If the bathroom air volume is 10 cubic meters (~6.5 X 6.5 X 8 feet), that’d mean you’d have to have a volume of something like 0.4-4.4 cubic meters of H2S, which is 400-4,400 L of gas in the bathroom. If that 4% volume were H2S, you’d have a concentration of 40,000 ppm in the air. According to the H2S course I just took, you only need 700-1000 ppm (0.07-0.1%) to immediatley render a person unconscious and kill them. So it seems you’ll be killed by the amount of gas required for it to burn in air long before you’ll be able to light the candle. You can smell this gas at concentrations of 0.0001% by volume though… so there’s not near as much gas present as you may think.
This page says the average person produces about 1/2 L of total “gas” per day (it ain’t all the flammable stuff either)… so unless I’ve made an error here you’d need to have at least 800 people dispense their entire day’s contribution in that bathroom in order for the candle to burn the gas - assuming you let it mix and evenly distribute through the air in that room… otherwise you’d have to have your ignition source a few inches away at the “moment of release” in order for the gas concentration to be high enough to be flammable. This all sounds quite off… have I made a mistake here somewhere, or is the whole concept of burning off fart gas with a candle (rather than simply masking the odour) a steaming load?
Of course the sulphurous smell of matches stinks. But the smoldering tip is an effective antifart device. So why not—duh employ a smoldering tip that smells good?

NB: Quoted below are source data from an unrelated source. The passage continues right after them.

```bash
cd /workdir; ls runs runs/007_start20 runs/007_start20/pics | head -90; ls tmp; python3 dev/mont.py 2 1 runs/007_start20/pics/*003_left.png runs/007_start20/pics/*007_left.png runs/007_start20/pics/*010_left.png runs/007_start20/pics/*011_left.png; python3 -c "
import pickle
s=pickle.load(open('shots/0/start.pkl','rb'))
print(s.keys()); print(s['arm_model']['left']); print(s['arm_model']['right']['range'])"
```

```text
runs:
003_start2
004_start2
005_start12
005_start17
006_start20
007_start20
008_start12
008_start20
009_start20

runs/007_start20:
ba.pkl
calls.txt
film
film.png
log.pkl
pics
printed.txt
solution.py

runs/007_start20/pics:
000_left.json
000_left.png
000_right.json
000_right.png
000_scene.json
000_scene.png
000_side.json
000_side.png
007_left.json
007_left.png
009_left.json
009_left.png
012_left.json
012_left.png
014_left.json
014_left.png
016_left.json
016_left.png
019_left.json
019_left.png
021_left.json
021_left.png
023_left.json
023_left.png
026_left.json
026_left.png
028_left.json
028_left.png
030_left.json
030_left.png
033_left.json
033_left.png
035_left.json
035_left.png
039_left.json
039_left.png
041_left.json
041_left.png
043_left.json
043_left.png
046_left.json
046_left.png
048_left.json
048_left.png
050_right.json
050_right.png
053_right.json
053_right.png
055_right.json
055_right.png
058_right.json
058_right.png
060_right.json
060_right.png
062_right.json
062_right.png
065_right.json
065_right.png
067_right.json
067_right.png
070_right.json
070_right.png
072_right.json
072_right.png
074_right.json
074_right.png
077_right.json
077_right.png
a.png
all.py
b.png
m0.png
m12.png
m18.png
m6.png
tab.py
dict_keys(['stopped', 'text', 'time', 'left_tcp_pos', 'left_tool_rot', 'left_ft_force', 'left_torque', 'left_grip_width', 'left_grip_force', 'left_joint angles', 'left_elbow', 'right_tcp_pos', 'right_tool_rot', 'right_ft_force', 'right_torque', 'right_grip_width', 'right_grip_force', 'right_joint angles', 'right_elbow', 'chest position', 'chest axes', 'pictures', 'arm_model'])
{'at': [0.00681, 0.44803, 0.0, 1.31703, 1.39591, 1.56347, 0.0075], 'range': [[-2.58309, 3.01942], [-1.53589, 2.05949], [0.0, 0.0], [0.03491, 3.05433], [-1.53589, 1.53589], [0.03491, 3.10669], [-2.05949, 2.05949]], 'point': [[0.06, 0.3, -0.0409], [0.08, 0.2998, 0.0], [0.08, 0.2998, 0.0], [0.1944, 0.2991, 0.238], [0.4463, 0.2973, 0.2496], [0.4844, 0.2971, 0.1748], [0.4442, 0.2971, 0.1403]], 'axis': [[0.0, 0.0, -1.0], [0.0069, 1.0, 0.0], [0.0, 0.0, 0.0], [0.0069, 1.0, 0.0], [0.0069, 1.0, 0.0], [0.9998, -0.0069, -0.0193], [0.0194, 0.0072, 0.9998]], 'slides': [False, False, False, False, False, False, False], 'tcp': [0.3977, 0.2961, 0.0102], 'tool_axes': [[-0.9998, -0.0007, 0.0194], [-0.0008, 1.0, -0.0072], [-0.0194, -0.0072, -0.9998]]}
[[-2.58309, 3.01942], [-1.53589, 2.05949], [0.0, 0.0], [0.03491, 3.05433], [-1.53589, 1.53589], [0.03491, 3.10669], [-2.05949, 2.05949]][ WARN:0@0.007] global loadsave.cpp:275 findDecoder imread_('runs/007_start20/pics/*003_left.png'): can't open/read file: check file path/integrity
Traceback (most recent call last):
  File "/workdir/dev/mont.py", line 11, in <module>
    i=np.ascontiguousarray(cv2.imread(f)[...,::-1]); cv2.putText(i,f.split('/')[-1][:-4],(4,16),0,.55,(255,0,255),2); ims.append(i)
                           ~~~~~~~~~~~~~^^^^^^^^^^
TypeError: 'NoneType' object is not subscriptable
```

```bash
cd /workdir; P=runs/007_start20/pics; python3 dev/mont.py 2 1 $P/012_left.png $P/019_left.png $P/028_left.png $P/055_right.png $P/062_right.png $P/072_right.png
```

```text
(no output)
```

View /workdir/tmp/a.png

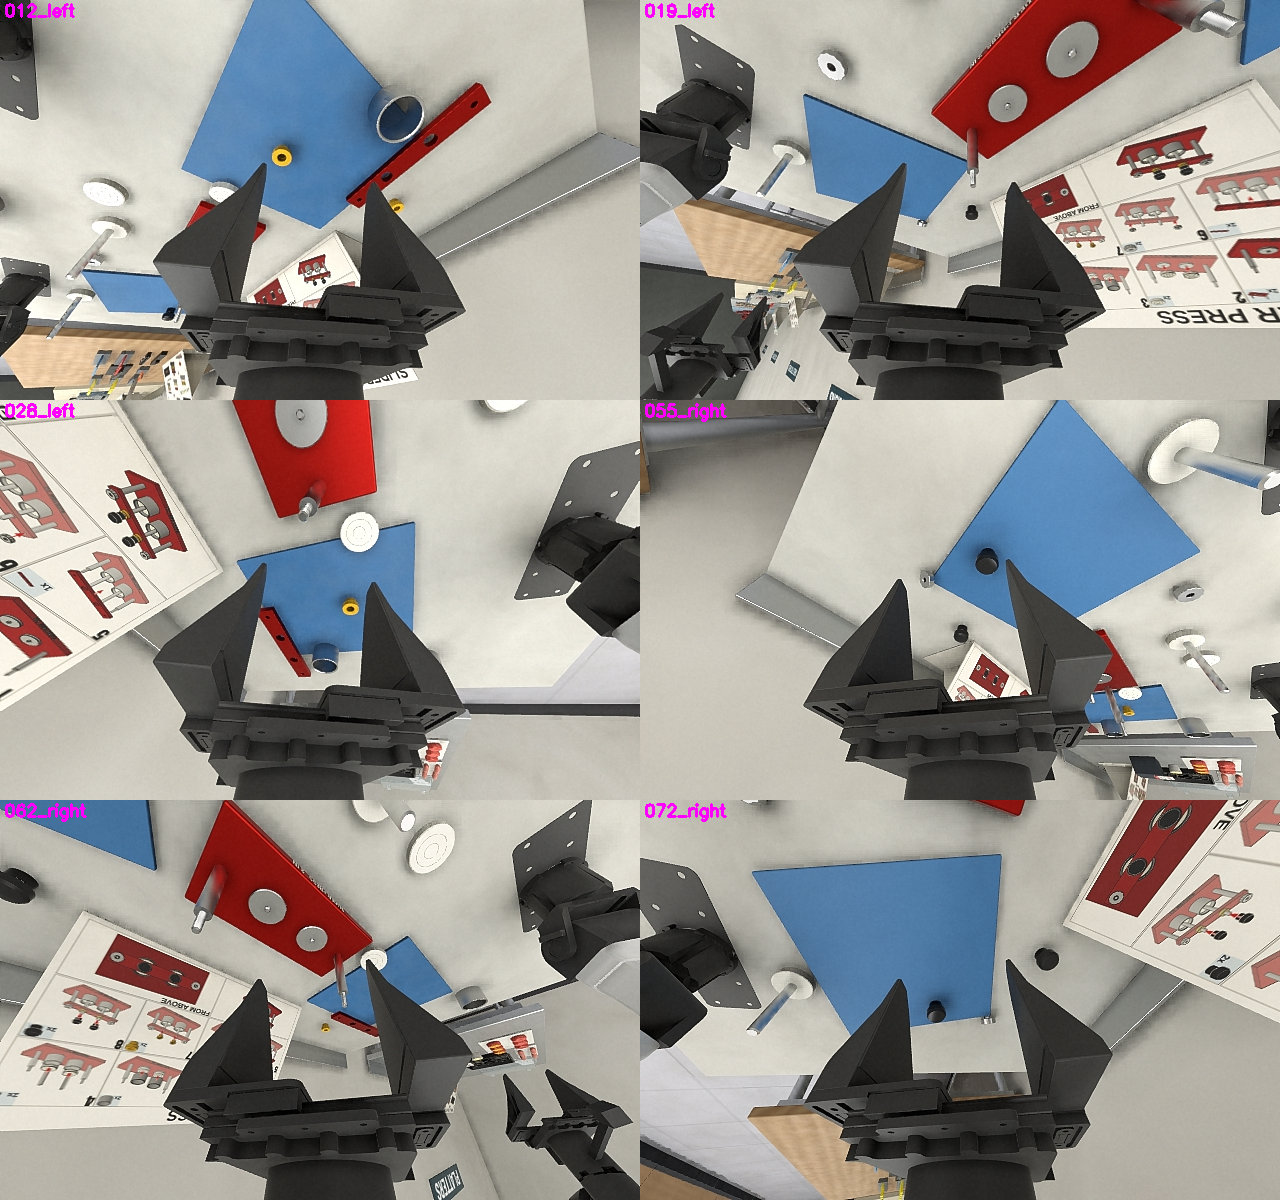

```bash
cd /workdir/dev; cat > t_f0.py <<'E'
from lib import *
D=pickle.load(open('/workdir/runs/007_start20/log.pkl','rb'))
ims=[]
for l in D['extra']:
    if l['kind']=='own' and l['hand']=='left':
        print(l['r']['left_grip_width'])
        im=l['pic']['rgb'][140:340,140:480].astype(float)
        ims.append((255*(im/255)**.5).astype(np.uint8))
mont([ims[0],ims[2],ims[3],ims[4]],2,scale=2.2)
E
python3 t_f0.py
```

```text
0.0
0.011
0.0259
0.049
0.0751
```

Further googling will find that Le Petomane could blow out candles 2 feet away from him. That he outsold contemporary actors and comedians has something to be said for him.
I would guess that those limits represent the range in which methane would be able to sustain burning, all by itself. In other words, the individual molecules would be close enough together so that the heat released from the oxidation of some of them would encourage the oxidation of their neighbors. And the high-end of the range would signify the point where there’s not enough oxygen.
If the methane concentration is just 1%, I can’t imagine that a single methane molecule which finds itself inside a flame produced by a candle won’t burn. It just won’t be able to also ignite its closest neighbor, however far away it might be. Given enough time and a huge candle, however, and it’ll eventually burn all the methane in the room.